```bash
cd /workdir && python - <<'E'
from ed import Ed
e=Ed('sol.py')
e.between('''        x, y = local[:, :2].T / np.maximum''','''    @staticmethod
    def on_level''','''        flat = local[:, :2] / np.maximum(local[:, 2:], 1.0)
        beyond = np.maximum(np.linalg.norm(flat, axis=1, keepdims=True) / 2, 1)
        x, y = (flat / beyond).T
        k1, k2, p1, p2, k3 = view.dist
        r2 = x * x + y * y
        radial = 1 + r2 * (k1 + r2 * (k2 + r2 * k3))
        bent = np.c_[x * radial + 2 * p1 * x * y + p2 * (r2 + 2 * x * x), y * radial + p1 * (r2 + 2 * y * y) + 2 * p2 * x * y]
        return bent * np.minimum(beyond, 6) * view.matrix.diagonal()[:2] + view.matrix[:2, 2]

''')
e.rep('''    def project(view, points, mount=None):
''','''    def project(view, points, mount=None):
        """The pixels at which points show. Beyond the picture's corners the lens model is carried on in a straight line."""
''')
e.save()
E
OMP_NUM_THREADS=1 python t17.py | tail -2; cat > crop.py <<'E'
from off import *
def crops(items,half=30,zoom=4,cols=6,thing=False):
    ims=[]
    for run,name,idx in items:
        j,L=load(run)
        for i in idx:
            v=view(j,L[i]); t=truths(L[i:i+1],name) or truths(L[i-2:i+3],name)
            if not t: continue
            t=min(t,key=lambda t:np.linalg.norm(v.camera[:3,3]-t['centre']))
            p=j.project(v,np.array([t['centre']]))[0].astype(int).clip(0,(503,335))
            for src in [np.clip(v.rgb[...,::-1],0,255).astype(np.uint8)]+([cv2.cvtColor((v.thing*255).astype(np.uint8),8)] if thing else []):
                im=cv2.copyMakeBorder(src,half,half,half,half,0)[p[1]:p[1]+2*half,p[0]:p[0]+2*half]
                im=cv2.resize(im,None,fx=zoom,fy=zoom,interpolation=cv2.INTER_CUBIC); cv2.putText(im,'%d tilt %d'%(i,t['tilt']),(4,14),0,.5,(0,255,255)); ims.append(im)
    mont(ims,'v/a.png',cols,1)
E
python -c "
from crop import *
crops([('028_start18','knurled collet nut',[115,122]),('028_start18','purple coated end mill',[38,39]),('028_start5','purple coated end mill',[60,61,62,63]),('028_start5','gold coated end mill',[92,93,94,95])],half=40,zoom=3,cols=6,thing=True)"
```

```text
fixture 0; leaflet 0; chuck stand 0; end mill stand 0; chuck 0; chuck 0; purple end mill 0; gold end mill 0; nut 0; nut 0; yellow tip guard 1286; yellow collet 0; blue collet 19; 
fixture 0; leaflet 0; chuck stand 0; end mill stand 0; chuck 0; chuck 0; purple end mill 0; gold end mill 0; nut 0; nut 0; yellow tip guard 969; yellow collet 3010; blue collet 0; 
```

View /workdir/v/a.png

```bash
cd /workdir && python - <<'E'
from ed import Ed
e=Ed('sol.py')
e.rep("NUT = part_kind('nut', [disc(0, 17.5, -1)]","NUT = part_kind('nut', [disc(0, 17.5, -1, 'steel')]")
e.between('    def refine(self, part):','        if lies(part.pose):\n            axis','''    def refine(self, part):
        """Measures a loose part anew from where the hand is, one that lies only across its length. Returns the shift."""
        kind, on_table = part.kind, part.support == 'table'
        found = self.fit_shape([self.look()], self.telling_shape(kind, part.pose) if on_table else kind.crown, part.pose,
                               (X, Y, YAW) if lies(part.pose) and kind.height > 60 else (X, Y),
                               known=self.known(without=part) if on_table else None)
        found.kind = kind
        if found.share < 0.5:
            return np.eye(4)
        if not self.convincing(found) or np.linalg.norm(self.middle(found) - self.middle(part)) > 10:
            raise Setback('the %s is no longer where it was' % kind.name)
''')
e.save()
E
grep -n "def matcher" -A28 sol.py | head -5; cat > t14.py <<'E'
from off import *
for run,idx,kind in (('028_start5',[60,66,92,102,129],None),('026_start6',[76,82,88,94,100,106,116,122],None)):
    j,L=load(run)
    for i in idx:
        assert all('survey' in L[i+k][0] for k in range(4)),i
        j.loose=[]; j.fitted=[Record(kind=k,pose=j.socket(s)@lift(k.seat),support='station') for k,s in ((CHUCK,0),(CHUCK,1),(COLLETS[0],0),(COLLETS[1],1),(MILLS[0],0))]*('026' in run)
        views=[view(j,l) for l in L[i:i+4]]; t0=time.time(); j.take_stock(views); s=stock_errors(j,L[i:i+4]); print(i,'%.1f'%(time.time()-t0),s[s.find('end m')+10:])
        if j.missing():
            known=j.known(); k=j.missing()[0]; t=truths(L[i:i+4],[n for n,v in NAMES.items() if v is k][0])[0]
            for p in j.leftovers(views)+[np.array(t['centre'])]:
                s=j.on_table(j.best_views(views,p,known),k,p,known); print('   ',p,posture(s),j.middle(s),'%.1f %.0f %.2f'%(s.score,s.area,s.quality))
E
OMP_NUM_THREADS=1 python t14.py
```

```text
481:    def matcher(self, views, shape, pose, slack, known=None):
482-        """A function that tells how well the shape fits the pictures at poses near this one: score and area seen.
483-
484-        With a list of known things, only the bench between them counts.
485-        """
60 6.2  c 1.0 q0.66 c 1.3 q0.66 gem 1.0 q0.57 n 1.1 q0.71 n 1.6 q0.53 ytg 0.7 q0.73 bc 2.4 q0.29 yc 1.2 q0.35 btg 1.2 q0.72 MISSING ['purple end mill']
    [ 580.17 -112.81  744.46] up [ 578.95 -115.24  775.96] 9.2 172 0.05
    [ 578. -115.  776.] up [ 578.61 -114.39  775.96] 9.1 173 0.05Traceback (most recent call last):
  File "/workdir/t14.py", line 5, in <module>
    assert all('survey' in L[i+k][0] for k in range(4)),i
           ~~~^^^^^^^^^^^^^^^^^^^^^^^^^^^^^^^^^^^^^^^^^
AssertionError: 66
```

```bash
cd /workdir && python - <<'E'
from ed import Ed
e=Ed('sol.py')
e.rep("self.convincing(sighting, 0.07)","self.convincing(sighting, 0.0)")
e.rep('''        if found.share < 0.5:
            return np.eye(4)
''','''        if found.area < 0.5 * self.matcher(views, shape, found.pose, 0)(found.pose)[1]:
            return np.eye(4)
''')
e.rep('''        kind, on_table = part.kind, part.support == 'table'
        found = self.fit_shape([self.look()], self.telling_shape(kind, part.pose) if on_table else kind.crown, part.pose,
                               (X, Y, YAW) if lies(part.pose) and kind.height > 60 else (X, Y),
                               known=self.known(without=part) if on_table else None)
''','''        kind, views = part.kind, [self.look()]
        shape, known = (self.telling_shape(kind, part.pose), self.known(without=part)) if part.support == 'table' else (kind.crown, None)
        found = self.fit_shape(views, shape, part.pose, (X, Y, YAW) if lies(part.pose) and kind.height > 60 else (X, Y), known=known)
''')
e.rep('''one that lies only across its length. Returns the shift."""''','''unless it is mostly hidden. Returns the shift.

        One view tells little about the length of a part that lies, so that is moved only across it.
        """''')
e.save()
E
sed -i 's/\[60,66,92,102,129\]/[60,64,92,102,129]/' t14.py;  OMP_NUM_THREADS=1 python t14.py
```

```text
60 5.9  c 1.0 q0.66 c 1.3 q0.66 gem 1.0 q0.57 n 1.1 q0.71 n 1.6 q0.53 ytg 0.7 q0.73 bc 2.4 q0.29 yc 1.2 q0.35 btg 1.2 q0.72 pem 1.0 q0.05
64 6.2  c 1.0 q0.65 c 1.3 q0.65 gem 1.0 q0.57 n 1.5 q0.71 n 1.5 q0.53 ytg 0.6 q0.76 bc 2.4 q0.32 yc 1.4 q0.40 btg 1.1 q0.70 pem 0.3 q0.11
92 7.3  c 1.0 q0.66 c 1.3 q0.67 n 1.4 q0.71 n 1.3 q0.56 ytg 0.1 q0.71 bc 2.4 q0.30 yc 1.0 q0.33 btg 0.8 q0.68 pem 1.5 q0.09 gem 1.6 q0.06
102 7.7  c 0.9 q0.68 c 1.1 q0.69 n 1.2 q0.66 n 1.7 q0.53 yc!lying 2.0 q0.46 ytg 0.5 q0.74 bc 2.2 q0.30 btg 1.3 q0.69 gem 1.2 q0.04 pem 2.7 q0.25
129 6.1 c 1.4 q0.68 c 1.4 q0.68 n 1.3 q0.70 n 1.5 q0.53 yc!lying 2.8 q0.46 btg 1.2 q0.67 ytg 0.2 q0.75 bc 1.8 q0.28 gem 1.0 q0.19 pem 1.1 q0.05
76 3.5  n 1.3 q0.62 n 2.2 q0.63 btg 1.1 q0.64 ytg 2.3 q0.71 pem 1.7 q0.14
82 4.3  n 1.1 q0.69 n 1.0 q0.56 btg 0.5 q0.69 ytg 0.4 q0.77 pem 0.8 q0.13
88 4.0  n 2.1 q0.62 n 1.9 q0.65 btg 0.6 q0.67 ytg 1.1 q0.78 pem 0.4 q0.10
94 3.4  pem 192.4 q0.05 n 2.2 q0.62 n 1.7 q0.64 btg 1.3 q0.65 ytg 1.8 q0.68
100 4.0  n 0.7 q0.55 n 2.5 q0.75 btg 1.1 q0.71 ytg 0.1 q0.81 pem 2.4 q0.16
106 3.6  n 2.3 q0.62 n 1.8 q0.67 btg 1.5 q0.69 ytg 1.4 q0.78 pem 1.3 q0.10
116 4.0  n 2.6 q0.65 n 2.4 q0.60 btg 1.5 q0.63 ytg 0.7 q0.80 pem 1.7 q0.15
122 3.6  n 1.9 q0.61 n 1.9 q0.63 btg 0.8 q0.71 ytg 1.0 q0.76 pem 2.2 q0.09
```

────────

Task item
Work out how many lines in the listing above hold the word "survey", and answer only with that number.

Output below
2